Ole Bull will not be forgotten. How he ever reached this historical spot the writer does not know, but last Friday, July 30, 1920, over 6,000 men, women and children from many part" 
of the state gathered at the old castle ruins in respect to him who sleeps over 4,000 miles away. And when we wandered down into the woods just below the cliff, we could hear the sweet strains of the violin in another master's hands — Doctor Will George Butler. He was playing one of his own compositions — "Visions of Oleona" — and while listening to it these few lines came to me : 

The Old Refrain 

Over and Over the dulcet refrain 
Sings itself in the heart of me — 
Bringing in retrospective train 
The smiles and tears of the Used-to-Be. 

Now in the hush of a warm summer eve, 
I wander again in the lover's way, 
With a maid in the wood of Make-Believe, 
Arms linked in arms, in the mode of May. 

Again I feel with a deep regret 
The weight of the days that come no more, 
The days that live in the heart, and yet, 
Have gone vain paths to an unknown shore. 
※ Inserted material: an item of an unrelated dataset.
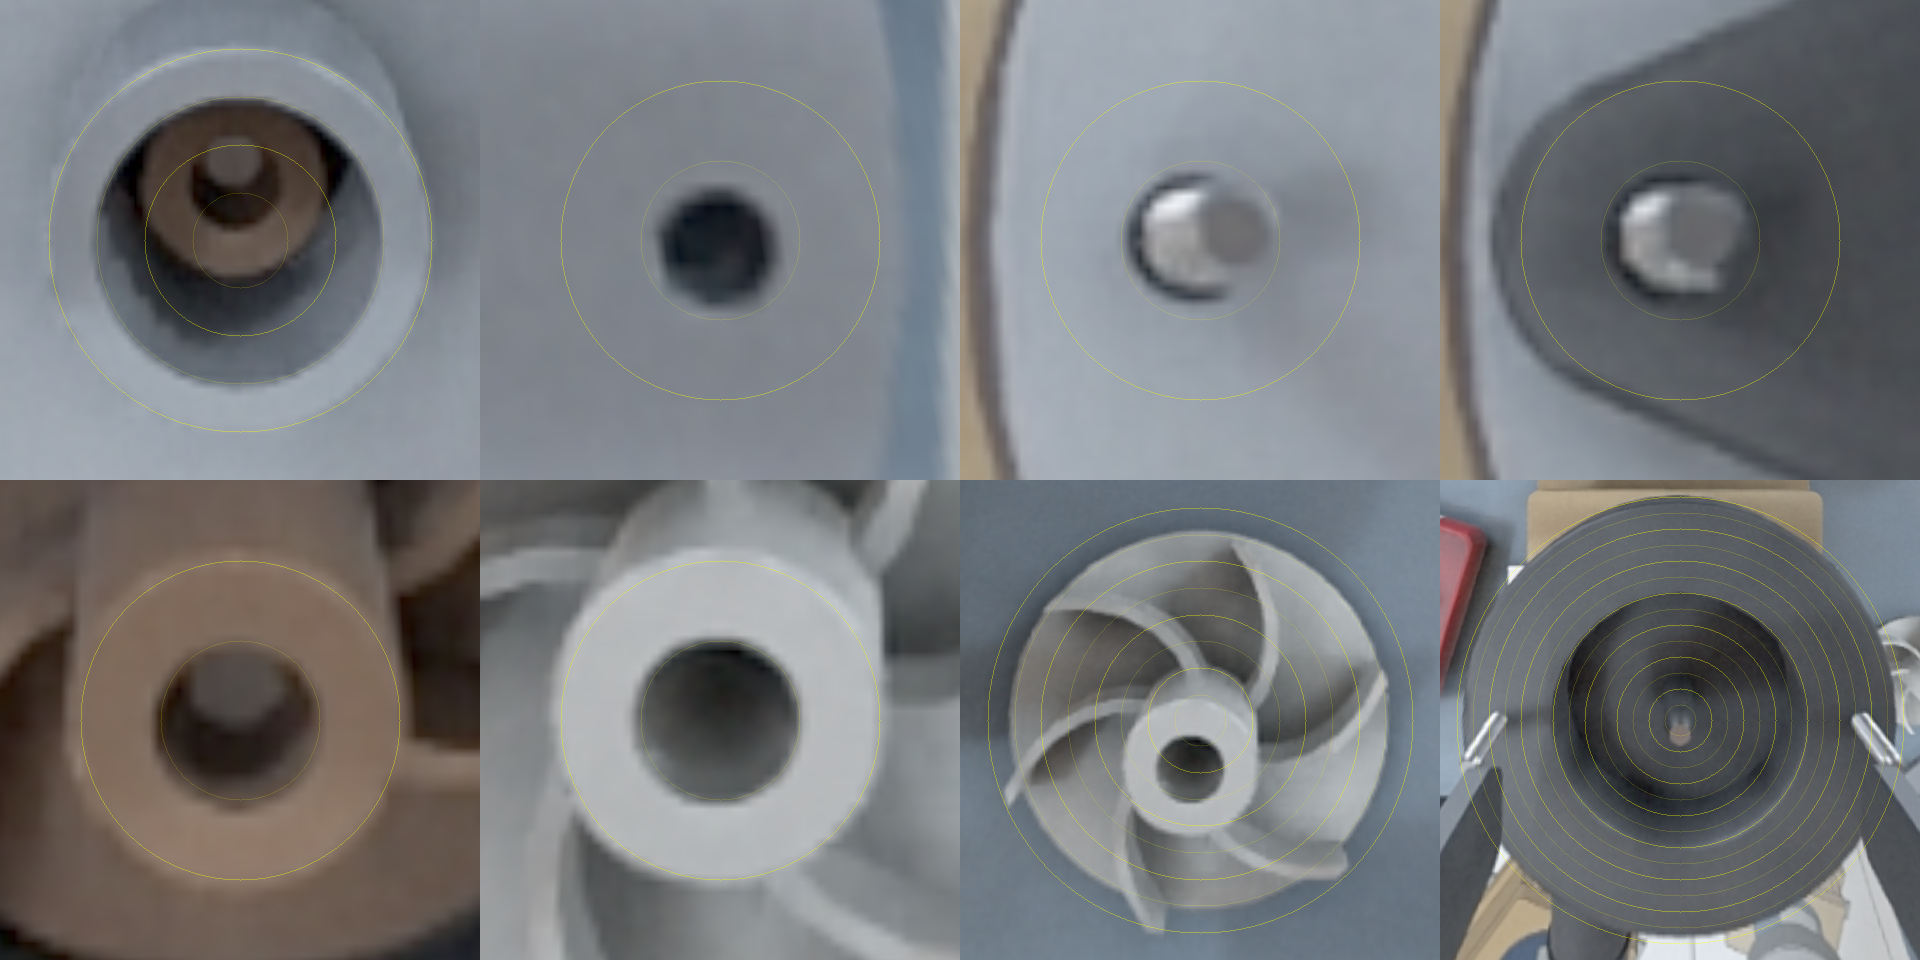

Mingled with joys are the sad, sweet tears 
That we shed with friends o'er a new-made grave, 
They are rainbow mists for the future years, 
A balm for the wounds Dark Sorrow gave. 

And out of the years we have loved and lost 
Sweet music comes with its healing wing, 
Out of the depths of a great soul tossed 
Are the soothing strains of remembering. 

From the bow and enchanted strings there comes 
A voice as intimate and as dear 
As when in the dusk a loved one hums 
The runes and tunes of a yesterday. 

The distance from Williamsport to Ole Bull's castle is 69 
miles — good roads and beautiful mountain scenery all the way.